Le surplus est revenu intégralement à Madame D-F, juridiquement seule héritière de Madame W D veuve E.
Sur la portée de la clause d’attribution
Au terme des dispositions de l’article 1157 du Code civil, lorsqu’une clause est susceptible de deux sens, on doit plutôt l’entendre dans celui avec lequel elle peut avoir quelque effet que dans le sens avec lequel elle n’en pourrait en produire aucun.
L’article 1158 du Code civil précise que les termes susceptibles de deux sens doivent être pris dans le sens qui convient le plus à la matière du contrat.
C’est de manière pertinente, que le tribunal a jugé, par référence aux règles contenues aux articles 1156 et suivants du Code civil applicables en matière d’interprétation des conventions, qu’il convenait, plutôt que de s’arrêter au sens littéral des termes employés en l’espèce : le terme « héritier de chaque assuré » de rechercher quelle avait été la volonté commune des souscripteurs.

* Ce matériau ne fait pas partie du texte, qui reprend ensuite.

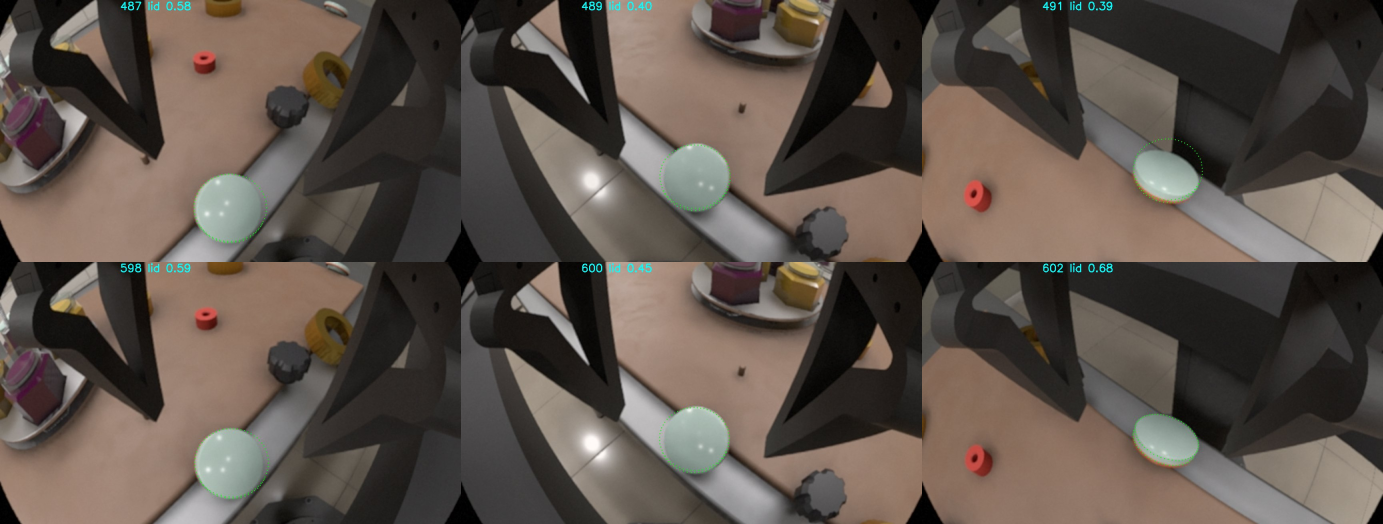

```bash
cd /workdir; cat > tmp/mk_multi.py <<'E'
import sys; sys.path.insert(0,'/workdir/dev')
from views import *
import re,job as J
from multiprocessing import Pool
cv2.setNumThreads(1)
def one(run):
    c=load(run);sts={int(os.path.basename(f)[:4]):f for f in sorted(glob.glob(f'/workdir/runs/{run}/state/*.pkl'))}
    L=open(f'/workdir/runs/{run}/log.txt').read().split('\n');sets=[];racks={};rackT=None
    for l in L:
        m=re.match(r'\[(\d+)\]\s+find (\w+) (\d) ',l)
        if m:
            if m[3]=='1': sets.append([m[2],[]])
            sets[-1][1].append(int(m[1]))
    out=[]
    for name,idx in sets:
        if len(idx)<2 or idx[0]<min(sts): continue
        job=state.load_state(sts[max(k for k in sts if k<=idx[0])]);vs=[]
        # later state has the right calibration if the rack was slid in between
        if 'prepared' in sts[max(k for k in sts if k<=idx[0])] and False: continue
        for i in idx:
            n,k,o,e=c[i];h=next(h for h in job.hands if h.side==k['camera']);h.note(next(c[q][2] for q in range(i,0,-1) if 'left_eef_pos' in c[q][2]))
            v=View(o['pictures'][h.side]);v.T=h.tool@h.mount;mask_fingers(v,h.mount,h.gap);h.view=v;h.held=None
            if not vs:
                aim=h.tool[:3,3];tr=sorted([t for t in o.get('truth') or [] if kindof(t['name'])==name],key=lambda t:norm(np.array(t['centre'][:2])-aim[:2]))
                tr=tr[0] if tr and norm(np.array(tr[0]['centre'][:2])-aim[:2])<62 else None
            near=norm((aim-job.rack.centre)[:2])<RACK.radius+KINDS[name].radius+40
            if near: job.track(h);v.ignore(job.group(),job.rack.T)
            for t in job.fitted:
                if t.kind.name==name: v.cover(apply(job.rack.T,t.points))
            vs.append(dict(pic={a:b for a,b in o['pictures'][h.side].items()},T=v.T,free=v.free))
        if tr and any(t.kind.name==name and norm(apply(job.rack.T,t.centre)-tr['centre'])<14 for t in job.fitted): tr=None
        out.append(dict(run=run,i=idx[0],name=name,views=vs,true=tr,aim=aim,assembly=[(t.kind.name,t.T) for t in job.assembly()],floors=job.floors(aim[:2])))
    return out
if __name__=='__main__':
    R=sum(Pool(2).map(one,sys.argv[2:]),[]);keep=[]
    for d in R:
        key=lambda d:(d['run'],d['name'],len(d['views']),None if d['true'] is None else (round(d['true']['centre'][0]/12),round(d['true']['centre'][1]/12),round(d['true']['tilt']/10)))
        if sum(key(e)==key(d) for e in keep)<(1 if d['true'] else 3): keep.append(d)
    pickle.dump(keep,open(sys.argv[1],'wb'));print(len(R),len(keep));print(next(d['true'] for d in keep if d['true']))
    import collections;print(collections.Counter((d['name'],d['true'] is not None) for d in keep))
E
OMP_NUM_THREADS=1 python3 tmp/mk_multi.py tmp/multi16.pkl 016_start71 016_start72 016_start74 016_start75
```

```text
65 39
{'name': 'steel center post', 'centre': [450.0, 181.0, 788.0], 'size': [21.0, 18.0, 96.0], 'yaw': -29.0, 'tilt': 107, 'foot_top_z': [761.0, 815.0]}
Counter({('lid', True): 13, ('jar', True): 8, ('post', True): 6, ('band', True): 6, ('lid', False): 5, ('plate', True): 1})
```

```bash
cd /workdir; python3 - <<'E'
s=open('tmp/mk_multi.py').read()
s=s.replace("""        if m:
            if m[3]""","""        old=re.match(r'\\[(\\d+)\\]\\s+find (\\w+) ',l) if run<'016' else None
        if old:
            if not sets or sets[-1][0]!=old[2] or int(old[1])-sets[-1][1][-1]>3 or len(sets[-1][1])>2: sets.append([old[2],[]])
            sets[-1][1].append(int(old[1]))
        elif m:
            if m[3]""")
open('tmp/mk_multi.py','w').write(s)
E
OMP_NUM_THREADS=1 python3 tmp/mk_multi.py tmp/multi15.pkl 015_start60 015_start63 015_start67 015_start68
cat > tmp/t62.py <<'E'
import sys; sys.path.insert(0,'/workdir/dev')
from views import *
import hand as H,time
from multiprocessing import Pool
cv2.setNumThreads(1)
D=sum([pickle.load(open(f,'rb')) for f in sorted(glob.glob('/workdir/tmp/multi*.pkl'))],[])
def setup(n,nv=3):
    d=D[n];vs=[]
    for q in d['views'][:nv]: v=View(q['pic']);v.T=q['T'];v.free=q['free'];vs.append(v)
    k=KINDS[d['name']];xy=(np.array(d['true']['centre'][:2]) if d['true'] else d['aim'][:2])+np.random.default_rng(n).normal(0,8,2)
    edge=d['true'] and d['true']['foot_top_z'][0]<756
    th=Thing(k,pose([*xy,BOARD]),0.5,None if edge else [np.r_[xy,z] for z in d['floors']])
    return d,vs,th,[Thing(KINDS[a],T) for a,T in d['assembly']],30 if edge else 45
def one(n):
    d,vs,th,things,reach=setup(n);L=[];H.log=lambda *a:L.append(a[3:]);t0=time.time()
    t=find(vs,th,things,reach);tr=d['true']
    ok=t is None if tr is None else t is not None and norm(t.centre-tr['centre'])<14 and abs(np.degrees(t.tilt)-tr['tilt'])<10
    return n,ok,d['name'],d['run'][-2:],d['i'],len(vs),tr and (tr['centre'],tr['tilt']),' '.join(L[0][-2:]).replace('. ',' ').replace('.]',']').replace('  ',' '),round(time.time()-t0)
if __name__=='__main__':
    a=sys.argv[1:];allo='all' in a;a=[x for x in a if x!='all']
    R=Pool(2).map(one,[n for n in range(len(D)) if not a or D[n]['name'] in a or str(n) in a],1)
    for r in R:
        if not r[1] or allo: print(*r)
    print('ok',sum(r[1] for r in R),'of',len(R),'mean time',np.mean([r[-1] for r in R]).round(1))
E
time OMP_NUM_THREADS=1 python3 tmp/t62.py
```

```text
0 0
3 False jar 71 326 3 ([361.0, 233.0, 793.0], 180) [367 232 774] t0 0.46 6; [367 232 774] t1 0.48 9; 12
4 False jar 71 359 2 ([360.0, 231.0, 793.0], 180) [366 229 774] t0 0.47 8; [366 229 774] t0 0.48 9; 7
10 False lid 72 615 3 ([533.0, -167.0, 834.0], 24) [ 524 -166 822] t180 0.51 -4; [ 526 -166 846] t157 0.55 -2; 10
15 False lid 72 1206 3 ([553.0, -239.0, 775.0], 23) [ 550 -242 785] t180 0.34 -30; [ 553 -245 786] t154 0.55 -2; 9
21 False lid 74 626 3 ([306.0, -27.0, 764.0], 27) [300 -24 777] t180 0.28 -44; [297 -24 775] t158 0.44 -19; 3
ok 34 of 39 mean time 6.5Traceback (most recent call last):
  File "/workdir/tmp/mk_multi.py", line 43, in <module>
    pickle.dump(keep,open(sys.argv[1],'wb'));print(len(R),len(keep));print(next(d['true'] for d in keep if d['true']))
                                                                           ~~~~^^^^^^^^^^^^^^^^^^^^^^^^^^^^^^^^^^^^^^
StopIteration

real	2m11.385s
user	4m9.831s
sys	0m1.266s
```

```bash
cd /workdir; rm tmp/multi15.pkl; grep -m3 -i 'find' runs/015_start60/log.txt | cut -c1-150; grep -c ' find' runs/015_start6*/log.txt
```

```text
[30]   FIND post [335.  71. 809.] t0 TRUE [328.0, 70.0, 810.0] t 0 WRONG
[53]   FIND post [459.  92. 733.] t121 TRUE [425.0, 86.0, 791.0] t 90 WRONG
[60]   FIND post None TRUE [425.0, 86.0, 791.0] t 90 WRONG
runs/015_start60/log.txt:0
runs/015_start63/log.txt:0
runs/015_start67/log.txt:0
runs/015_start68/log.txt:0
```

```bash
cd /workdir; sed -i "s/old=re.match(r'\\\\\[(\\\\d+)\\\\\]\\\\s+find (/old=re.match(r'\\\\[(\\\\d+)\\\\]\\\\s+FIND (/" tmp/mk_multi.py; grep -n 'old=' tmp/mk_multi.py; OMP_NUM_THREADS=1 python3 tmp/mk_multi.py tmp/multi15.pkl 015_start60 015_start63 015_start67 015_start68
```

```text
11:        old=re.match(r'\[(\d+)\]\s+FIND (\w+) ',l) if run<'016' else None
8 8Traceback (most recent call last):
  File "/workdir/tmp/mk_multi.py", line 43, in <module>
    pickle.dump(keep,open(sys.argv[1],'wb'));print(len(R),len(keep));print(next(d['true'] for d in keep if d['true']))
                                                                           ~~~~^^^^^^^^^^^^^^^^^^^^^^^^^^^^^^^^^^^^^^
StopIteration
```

Compte tenu de l’existence d’une communauté universelle, la clause de désignation des bénéficiaires du contrat d’assurance telle qu’elle avait été souhaitée par Monsieur U E et Madame W D, ne pouvait s’exécuter.
Le surplus, une fois les 5x 35.000 francs distribués, ne pouvait revenir pour moitié aux héritiers de chaque assuré puisque, au décès du premier des deux assurés, il n’y avait plus qu’un seul héritier : le conjoint Y et qu’à son décès, seul le ou les parents issus de sa ligne demeurai(ent )héritier(s).
Le contrat d’assurance-vie comme l’ensemble des biens dépendant de la succession revenait alors à la seule branche du conjoint Y.
Le surplus ne pouvait donc revenir pour moitié aux héritiers de chaque assuré mais inévitablement et si l’on retient le terme «héritier » au sens du droit des successions, il revenait en totalité aux héritiers d’un seul d’assuré.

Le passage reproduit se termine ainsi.